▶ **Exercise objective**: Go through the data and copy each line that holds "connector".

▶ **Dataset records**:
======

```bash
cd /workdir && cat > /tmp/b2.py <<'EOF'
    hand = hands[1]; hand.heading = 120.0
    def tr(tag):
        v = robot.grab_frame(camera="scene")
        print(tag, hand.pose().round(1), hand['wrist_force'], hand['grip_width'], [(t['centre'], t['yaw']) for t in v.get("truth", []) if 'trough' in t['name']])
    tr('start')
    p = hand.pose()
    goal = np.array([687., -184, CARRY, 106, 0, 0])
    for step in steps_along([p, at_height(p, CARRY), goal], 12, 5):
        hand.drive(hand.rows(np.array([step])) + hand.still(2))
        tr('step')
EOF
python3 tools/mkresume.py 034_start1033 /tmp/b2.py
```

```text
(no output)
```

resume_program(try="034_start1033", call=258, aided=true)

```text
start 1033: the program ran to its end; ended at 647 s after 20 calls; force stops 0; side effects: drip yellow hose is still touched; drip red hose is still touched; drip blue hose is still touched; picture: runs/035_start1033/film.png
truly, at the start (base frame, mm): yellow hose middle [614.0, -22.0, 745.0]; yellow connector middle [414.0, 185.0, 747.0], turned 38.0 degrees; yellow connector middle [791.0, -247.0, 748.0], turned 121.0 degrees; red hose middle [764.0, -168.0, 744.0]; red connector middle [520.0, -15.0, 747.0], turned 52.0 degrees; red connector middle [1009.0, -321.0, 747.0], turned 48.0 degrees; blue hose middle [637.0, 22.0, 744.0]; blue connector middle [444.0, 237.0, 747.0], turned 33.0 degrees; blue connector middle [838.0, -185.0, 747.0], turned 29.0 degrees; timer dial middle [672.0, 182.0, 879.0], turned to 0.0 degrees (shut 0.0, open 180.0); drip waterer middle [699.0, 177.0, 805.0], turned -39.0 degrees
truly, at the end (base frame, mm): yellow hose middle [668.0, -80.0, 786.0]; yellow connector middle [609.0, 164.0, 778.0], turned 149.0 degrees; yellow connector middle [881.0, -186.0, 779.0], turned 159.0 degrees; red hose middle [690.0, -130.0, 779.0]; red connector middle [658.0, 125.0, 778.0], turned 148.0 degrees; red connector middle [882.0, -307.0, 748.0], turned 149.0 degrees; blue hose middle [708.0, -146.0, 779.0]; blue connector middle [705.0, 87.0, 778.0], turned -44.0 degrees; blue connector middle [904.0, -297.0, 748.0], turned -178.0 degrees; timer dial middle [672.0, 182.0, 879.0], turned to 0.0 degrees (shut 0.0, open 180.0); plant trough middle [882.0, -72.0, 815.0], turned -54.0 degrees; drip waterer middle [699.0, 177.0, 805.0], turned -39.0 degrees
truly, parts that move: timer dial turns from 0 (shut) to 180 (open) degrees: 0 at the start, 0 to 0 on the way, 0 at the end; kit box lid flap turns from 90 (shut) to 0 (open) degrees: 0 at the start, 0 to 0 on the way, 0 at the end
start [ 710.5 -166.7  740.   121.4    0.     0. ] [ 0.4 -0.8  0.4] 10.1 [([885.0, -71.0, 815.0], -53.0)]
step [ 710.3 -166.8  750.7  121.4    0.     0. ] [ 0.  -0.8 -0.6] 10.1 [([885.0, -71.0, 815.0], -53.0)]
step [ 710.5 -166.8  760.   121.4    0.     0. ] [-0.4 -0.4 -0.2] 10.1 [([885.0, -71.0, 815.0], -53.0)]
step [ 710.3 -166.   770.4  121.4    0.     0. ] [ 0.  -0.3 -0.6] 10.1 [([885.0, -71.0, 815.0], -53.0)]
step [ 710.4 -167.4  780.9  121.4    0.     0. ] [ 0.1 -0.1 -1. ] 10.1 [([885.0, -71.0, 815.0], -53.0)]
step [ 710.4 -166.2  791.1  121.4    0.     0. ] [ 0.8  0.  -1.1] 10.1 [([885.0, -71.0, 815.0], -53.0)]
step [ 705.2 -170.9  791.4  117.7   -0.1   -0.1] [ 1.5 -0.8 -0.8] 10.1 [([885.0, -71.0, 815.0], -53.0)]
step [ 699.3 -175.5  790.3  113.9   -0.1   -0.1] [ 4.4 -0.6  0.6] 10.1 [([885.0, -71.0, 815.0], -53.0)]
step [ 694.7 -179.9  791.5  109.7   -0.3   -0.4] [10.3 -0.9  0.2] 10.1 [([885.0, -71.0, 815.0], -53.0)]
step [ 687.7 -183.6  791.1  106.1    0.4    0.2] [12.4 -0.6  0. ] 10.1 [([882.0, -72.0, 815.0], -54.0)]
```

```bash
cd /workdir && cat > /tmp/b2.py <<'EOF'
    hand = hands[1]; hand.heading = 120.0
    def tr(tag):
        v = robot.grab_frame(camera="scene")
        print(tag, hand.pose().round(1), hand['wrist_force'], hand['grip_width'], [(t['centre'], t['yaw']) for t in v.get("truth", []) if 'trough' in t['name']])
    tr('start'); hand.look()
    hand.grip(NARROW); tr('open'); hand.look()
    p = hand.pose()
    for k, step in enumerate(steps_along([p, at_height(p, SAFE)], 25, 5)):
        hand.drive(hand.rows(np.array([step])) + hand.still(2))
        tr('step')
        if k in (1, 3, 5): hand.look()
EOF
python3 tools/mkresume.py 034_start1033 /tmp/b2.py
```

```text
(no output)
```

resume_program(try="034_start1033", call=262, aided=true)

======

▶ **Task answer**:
truly, at the start (base frame, mm): yellow hose middle [614.0, -22.0, 745.0]; yellow connector middle [414.0, 185.0, 747.0], turned 38.0 degrees; yellow connector middle [791.0, -247.0, 748.0], turned 121.0 degrees; red hose middle [764.0, -168.0, 744.0]; red connector middle [520.0, -15.0, 747.0], turned 52.0 degrees; red connector middle [1009.0, -321.0, 747.0], turned 48.0 degrees; blue hose middle [637.0, 22.0, 744.0]; blue connector middle [444.0, 237.0, 747.0], turned 33.0 degrees; blue connector middle [838.0, -185.0, 747.0], turned 29.0 degrees; timer dial middle [672.0, 182.0, 879.0], turned to 0.0 degrees (shut 0.0, open 180.0); drip waterer middle [699.0, 177.0, 805.0], turned -39.0 degrees
truly, at the end (base frame, mm): yellow hose middle [668.0, -80.0, 786.0]; yellow connector middle [609.0, 164.0, 778.0], turned 149.0 degrees; yellow connector middle [881.0, -186.0, 779.0], turned 159.0 degrees; red hose middle [690.0, -130.0, 779.0]; red connector middle [658.0, 125.0, 778.0], turned 148.0 degrees; red connector middle [882.0, -307.0, 748.0], turned 149.0 degrees; blue hose middle [708.0, -146.0, 779.0]; blue connector middle [705.0, 87.0, 778.0], turned -44.0 degrees; blue connector middle [904.0, -297.0, 748.0], turned -178.0 degrees; timer dial middle [672.0, 182.0, 879.0], turned to 0.0 degrees (shut 0.0, open 180.0); plant trough middle [882.0, -72.0, 815.0], turned -54.0 degrees; drip waterer middle [699.0, 177.0, 805.0], turned -39.0 degrees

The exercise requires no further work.